I need to catch exceotions on File.Delete()

After checking the help, I have noticed that thgere are serevral
Exceptions that can be thrown.
My question is, should I catch all thes Exceptions, or if I simply do
the following:

try
{

}

catch(Exception e)
{
e.Message; //do something useful with this
}

Will this catch all the Exceptions that a File.Delete can throw ?

Regards,

Steven
 
E

Erik Tamminga

Hi,

If all you're doing insinde try {} catch is File.Delete, do a
"catch(exception e)", this will capture all events that could be raised.
System.Exception is the mother of all exceptions and will thus catch all
possible exceptions.

Erik
 
I

Ignacio Machin \( .NET/ C# MVP \)

Hi steven,
Will this catch all the Exceptions that a File.Delete can throw ?

It will do that, if all you need to know is if was a problem deleting the
file that's the way to go, if you need to do different things depending of
why it fails you should catch the particular exception, in this case you can
declare for example two catch one for the exception that you are interested
in and other for Exception to catch all the others.


Cheers,
 
W

William Ryan eMVP

Steven:

I would highly recommend against catching System.Exception except in very
rare situations. Exception handling isn't meant to simply keep the app
from crashing, it's purpose is to allow you to respond to predictable
problems in a structured method. For instance, if you attempt to open a DB
connection, the server could be down, network cable unplugged etc. None of
which is the fault of your code. As such, you would probably want to catch
a SqlException for instance and respond in a special way .

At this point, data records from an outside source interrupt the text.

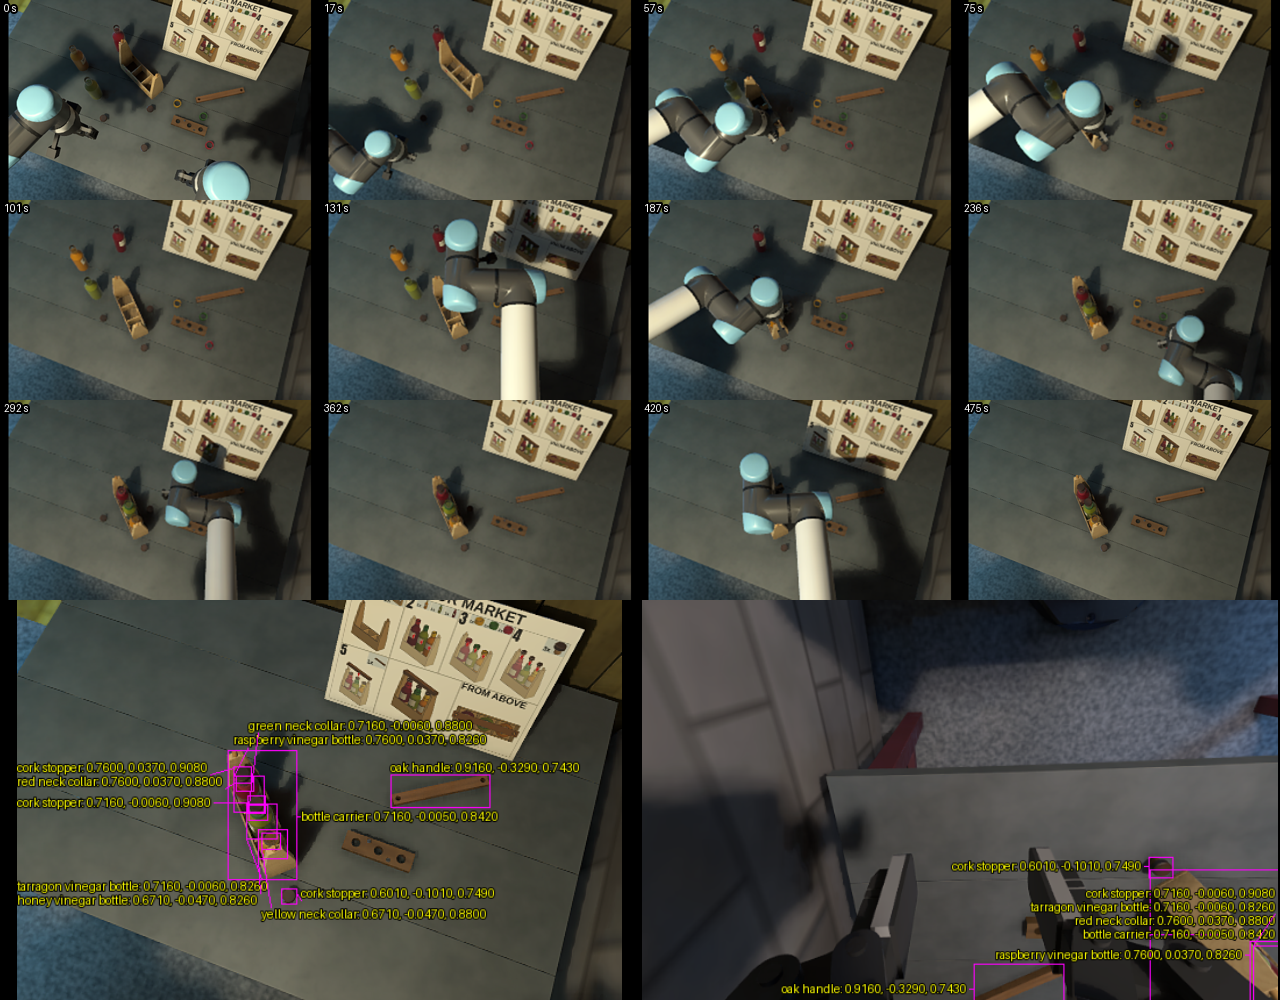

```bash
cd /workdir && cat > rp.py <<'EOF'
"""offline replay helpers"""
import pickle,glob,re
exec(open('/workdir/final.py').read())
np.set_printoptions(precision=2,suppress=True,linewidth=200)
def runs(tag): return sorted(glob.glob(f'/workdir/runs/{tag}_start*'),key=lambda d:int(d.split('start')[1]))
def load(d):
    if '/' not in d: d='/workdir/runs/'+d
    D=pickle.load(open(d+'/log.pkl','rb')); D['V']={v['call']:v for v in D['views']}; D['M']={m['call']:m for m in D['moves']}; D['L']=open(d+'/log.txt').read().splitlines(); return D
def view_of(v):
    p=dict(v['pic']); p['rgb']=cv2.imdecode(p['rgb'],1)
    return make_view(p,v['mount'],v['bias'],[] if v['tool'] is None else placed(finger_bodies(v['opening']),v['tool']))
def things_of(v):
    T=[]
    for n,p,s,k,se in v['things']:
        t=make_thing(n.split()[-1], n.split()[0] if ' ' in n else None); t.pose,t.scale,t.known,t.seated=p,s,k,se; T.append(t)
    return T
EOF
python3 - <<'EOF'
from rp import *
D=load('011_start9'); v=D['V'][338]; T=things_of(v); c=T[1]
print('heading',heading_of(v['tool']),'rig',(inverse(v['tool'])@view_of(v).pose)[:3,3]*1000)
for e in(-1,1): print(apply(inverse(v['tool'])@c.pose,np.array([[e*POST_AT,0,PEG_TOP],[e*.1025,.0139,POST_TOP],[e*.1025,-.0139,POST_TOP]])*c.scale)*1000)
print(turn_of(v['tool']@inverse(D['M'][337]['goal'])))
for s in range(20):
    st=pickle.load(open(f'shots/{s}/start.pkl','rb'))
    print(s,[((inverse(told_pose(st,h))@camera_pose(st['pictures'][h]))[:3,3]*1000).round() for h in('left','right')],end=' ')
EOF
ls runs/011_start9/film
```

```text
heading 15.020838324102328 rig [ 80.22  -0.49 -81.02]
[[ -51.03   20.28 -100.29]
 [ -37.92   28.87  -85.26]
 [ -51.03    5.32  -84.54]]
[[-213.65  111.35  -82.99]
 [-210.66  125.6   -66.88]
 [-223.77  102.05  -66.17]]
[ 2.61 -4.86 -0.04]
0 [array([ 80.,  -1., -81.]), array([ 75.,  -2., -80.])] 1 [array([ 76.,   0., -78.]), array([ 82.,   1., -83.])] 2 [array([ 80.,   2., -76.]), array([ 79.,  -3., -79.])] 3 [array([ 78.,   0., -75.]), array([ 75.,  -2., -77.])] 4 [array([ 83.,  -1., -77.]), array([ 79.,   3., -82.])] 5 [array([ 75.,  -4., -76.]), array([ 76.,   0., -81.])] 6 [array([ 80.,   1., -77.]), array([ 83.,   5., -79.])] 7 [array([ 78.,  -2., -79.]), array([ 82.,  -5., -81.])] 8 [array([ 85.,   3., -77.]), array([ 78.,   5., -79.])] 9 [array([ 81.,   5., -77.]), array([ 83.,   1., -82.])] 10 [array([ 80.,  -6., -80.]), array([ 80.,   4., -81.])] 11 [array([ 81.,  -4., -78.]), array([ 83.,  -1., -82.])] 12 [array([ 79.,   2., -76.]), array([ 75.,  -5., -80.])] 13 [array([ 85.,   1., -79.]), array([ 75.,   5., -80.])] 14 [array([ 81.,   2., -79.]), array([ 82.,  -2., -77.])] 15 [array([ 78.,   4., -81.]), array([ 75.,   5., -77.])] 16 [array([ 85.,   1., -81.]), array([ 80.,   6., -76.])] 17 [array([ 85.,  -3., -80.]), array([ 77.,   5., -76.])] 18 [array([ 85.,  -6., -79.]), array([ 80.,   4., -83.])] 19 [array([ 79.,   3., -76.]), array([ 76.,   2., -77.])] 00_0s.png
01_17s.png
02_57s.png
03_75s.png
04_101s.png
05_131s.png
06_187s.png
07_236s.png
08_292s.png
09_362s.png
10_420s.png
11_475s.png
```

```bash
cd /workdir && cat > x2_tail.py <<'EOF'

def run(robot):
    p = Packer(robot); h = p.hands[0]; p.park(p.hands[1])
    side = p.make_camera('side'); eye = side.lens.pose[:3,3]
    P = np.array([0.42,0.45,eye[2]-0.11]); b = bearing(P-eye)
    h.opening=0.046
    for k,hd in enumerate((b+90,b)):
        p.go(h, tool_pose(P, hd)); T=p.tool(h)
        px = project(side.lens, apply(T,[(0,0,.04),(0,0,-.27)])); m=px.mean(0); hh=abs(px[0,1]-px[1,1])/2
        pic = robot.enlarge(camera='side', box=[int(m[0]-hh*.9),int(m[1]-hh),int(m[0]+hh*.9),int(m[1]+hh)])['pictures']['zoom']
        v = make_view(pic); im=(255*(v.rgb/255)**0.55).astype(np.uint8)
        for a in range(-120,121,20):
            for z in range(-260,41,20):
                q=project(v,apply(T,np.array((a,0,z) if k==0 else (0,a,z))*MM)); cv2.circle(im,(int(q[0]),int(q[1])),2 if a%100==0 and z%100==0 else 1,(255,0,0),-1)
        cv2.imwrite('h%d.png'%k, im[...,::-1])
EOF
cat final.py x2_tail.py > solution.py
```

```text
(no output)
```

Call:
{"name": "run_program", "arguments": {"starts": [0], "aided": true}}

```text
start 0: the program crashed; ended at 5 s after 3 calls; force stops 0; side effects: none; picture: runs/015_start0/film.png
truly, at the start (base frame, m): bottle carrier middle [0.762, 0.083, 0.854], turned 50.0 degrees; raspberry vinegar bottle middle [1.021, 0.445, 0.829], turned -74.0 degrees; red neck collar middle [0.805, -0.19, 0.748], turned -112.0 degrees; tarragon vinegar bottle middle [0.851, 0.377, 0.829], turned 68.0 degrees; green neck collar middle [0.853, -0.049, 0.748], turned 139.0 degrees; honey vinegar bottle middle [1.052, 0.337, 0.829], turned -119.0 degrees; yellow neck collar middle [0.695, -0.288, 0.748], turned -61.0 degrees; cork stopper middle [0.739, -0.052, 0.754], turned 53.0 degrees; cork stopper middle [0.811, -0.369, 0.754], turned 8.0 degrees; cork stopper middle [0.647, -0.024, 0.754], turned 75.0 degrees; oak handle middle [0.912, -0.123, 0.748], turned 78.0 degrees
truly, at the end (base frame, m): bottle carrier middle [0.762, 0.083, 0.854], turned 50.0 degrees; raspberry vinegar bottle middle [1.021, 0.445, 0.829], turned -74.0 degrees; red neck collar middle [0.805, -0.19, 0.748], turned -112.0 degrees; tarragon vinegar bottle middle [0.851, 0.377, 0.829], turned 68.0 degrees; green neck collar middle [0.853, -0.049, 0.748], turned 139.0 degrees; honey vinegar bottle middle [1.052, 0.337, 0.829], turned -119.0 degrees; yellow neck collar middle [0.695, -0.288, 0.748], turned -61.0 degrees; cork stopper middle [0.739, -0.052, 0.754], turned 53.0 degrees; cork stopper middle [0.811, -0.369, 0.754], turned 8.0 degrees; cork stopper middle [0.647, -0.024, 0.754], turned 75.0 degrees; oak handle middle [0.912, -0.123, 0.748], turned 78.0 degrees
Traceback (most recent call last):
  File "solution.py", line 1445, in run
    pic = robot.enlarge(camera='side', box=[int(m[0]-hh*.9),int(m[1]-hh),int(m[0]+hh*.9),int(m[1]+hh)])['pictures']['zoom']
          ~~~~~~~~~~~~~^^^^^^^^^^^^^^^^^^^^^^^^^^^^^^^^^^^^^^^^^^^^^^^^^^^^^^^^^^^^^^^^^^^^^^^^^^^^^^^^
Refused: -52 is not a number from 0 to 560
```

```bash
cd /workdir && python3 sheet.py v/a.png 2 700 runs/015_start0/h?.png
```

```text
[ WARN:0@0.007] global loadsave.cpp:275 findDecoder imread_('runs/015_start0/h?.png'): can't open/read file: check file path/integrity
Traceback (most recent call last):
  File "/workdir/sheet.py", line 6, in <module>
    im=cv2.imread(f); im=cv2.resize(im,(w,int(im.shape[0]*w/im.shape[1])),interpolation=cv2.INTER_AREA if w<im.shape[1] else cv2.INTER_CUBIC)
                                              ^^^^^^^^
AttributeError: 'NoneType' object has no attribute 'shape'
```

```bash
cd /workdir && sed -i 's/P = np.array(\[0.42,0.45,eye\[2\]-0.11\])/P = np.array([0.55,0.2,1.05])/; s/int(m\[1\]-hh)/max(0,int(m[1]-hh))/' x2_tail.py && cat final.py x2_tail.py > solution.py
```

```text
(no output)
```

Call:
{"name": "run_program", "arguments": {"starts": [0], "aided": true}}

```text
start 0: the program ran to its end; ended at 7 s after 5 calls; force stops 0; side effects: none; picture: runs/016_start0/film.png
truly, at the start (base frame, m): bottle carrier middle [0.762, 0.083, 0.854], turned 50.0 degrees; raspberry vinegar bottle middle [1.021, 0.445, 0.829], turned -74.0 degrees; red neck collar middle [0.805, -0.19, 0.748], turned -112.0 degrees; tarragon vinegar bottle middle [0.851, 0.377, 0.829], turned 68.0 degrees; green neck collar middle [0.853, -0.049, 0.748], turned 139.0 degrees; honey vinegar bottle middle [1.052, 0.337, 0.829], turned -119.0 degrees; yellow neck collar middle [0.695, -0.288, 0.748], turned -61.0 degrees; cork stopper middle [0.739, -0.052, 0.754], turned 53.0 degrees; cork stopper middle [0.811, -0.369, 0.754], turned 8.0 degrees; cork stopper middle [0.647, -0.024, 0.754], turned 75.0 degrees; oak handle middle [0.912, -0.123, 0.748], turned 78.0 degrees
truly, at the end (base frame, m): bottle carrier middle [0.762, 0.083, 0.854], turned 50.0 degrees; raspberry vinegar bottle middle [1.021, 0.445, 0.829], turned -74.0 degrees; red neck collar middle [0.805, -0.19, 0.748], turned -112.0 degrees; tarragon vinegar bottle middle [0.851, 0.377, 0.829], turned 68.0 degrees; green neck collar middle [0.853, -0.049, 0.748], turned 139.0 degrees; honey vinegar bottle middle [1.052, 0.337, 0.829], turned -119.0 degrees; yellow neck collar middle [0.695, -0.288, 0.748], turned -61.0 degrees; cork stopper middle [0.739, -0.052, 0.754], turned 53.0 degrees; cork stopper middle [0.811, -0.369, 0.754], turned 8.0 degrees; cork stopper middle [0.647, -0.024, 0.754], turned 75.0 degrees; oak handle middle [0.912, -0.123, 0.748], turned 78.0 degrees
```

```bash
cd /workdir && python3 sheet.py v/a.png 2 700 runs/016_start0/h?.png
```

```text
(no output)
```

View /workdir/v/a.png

I see Ignacio posted the possible exceptions, but trap precisely. If you
use System.Exception, and an OutOfMemoryException is raised, it'll be
caught. If you catch System.Exception you could easily hide problems and
introduce logic errors which are very very bad.

HTH,

Bill
 
R

Rahul Anand

There should be a proper Hierarchy in Exception handling.
All the Exceptions which can occur due to a statement or block of code
should be handled first, after catching and handling all such
predicted exceptions, we should go higher in hierarchy to catch
unpredicted exceptions.

Unpredicted exceptions should also be handled for logging and
debugging purposes.

Also note there is difference between a bare catch and catch(Exception
e) statements.

catch(Exception e) will catch only those exceptions defined under
System whereas a bare catch will catch all exceptions (might be
generated in some com component for example).

Hope it will help.
 
D

Dave

Rahul Anand said:
There should be a proper Hierarchy in Exception handling.
All the Exceptions which can occur due to a statement or block of code
should be handled first, after catching and handling all such
predicted exceptions, we should go higher in hierarchy to catch
unpredicted exceptions.

Unpredicted exceptions should also be handled for logging and
debugging purposes.

Also note there is difference between a bare catch and catch(Exception
e) statements.

catch(Exception e) will catch only those exceptions defined under
System whereas a bare catch will catch all exceptions (might be
generated in some com component for example).

Hope it will help.

To be precise, using a bare catch will catch non-cls compliant exceptions
(exceptions which do not derive from System.Exception, such as integers
instead of objects), and using catch(System.Exception) will catch all
cls-compliant exceptions. From what I've read if you write CLS compliant
code then you should never get a non-cls compliant exception - even COM and
win32 exceptions are translated into cls compliant exceptions.
 
C

cody

To be precise, using a bare catch will catch non-cls compliant exceptions
(exceptions which do not derive from System.Exception, such as integers
instead of objects

I have always bee wondering how a C++ programm can determine which type an
Exception is.
An int does not support rtti so how can the system know? Even if the
Exception includes something
like a typeid, is is guaranteed to be the same on all compilers? Then
somewhere must all typeid's of the primitive types be defined.
 
D

Dave

cody said:
I have always bee wondering how a C++ programm can determine which type an
Exception is.

Hmmm., it's been so long since I've written anything in C++.....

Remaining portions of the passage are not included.